Tomorrow's Display Technology
Technology is always on the move and several alternatives for the current LCD and Plasma panels are being intensively developed and could soon appear in our showrooms.
OLED
Stands for an Organic Light-Emitting Diode Panel and consists of an array of tiny LED dots embodied in three organic thin-film semiconductor layers on a glass substrate, sandwiched between two electrodes. When any dot is energised it generates light energy by virtue of recombination of electrons and ‘holes at the light emitting layer. The light can be red, green, blue or white depending on the doping material present at the specific spot.

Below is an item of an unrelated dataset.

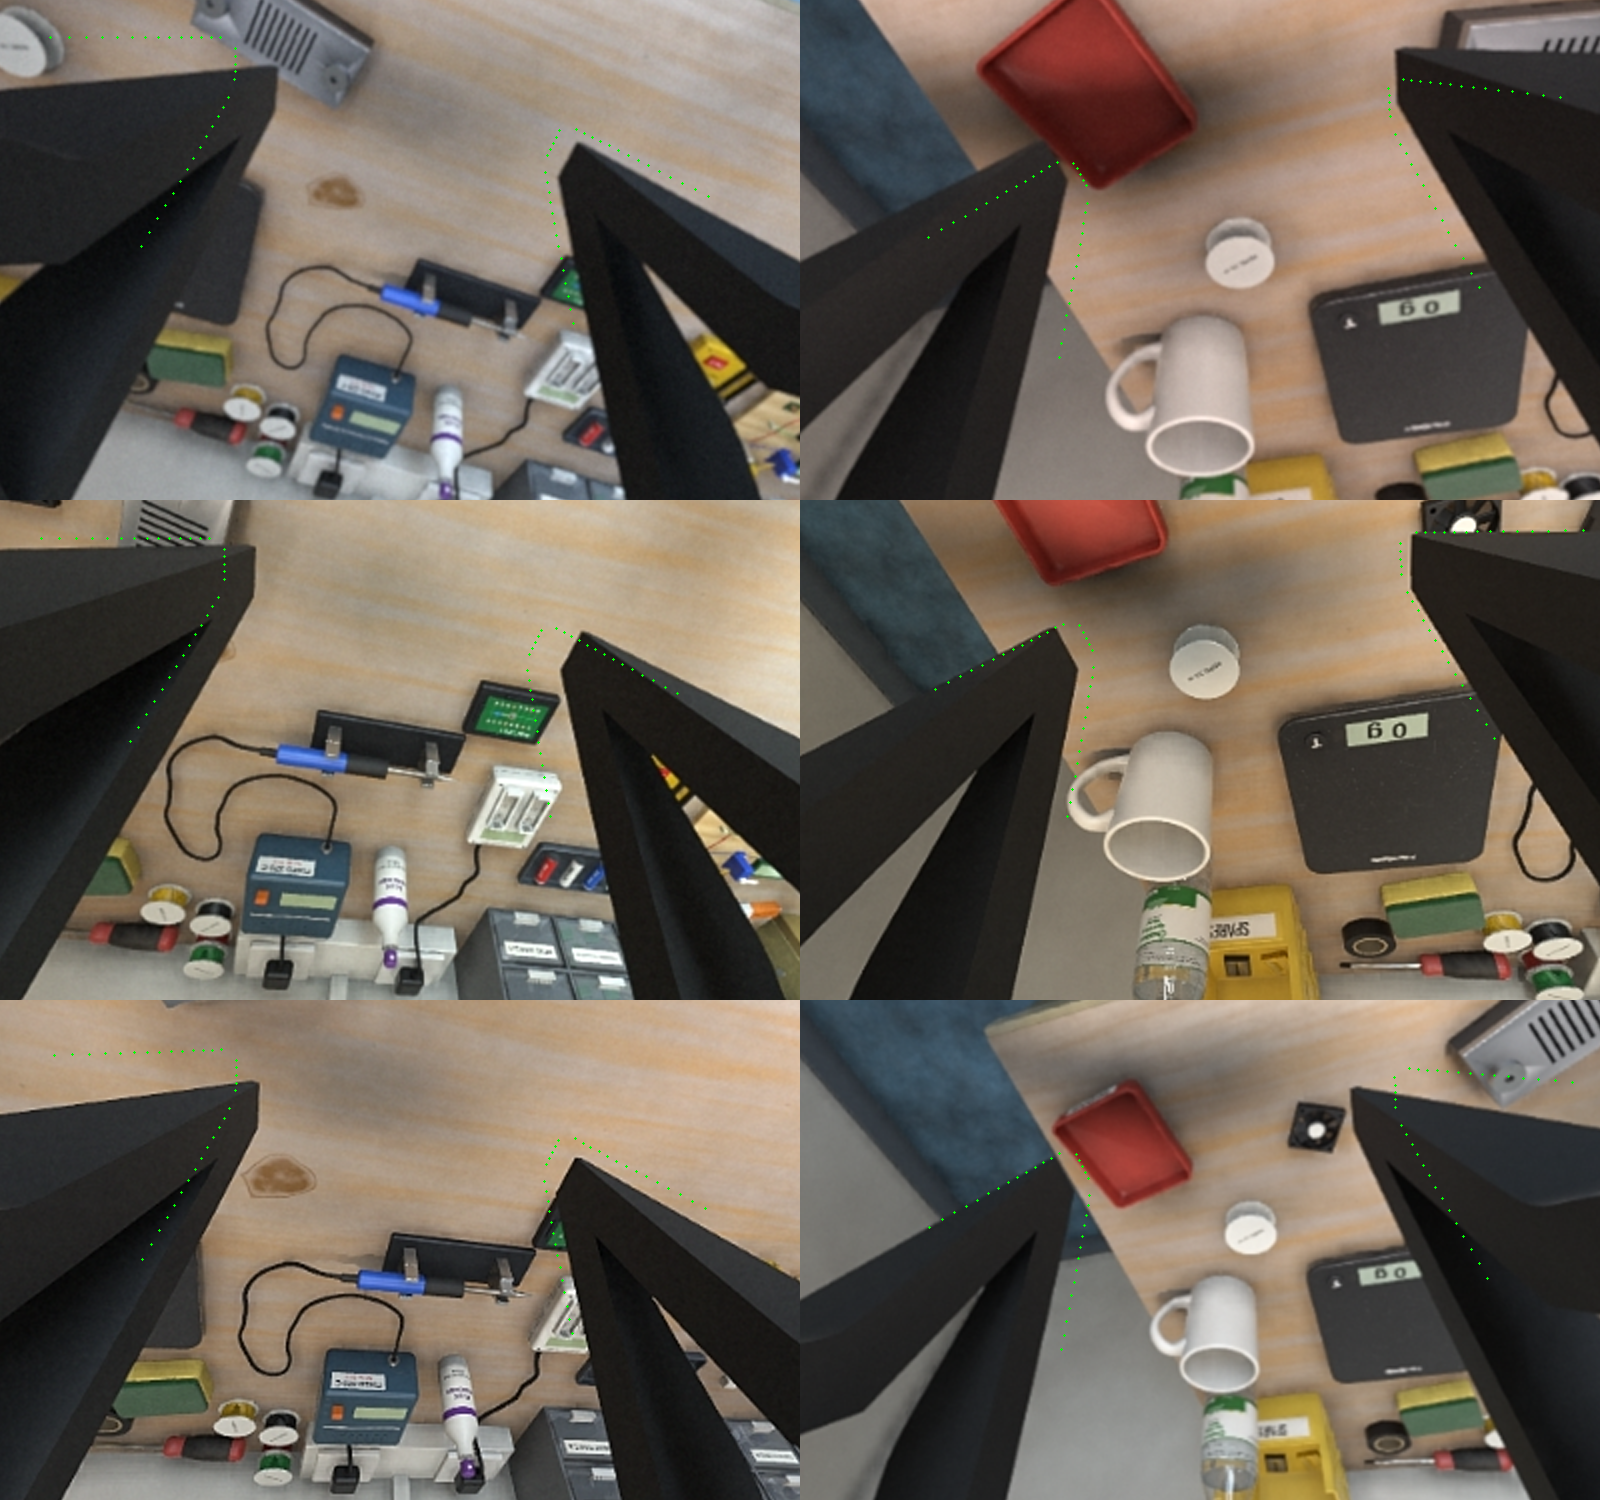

Several companies are developing OLED and OLED screens, now as large as 40 inches in prototype form, have several advantages over competing systems. The screens lend themselves to very thin panels by their nature, and their absence of backlights, and offer bright high contrast pictures with good black level. They are also very energy efficient.
SED
Stands for Surface-conduction Electron-emitter and is somewhat thicker than OLED although potentially large in size. The screens have much in common with plasma screens in that they are glass faced phosphor-emissive devices. A SED panel is a few inches thick and works by the bombardment , in a vacuum of an RGB phosphor matrix by electron irradiation, not from thermionic guns via deflective fields but from a precision array of cold emitters controlled by the video signal.
SED has many of the advantages of the traditional CRT with wide viewing angle, good black level and a bright sharp image without the drawbacks of bulk, weight and high power consumption.
SXRD
This one stands for Silicon X-tal (crystal) Reflective Display which is a variant of LCD technology developed for use in front and rear projection systems. It’ main advances over conventional LCD devices are the use of a new inorganic molecular material inside the liquid crystal cells: the extreme miniaturisation of the pixels: and the minute spacing between them. The result is that a picture with extremely high definition (1920 X 1080 pixels) is easily achievable along with a high contrast ratio, and a fast response. SXRD is already in production but is currently expensive.While these new developments remain under research or appear on the fringe of the market, established display technologies are being refined and improved. Sony has a 46 inch LCD display backlit by a bank of three-coloured LEDs. This gives a wider colour range in the display. Meanwhile Sharp has two new directional technologies in LCD screens, one that can be switched between narrow and wide angle viewing , and one that can be switched to provide different pictures for viewers to left and right of the screen.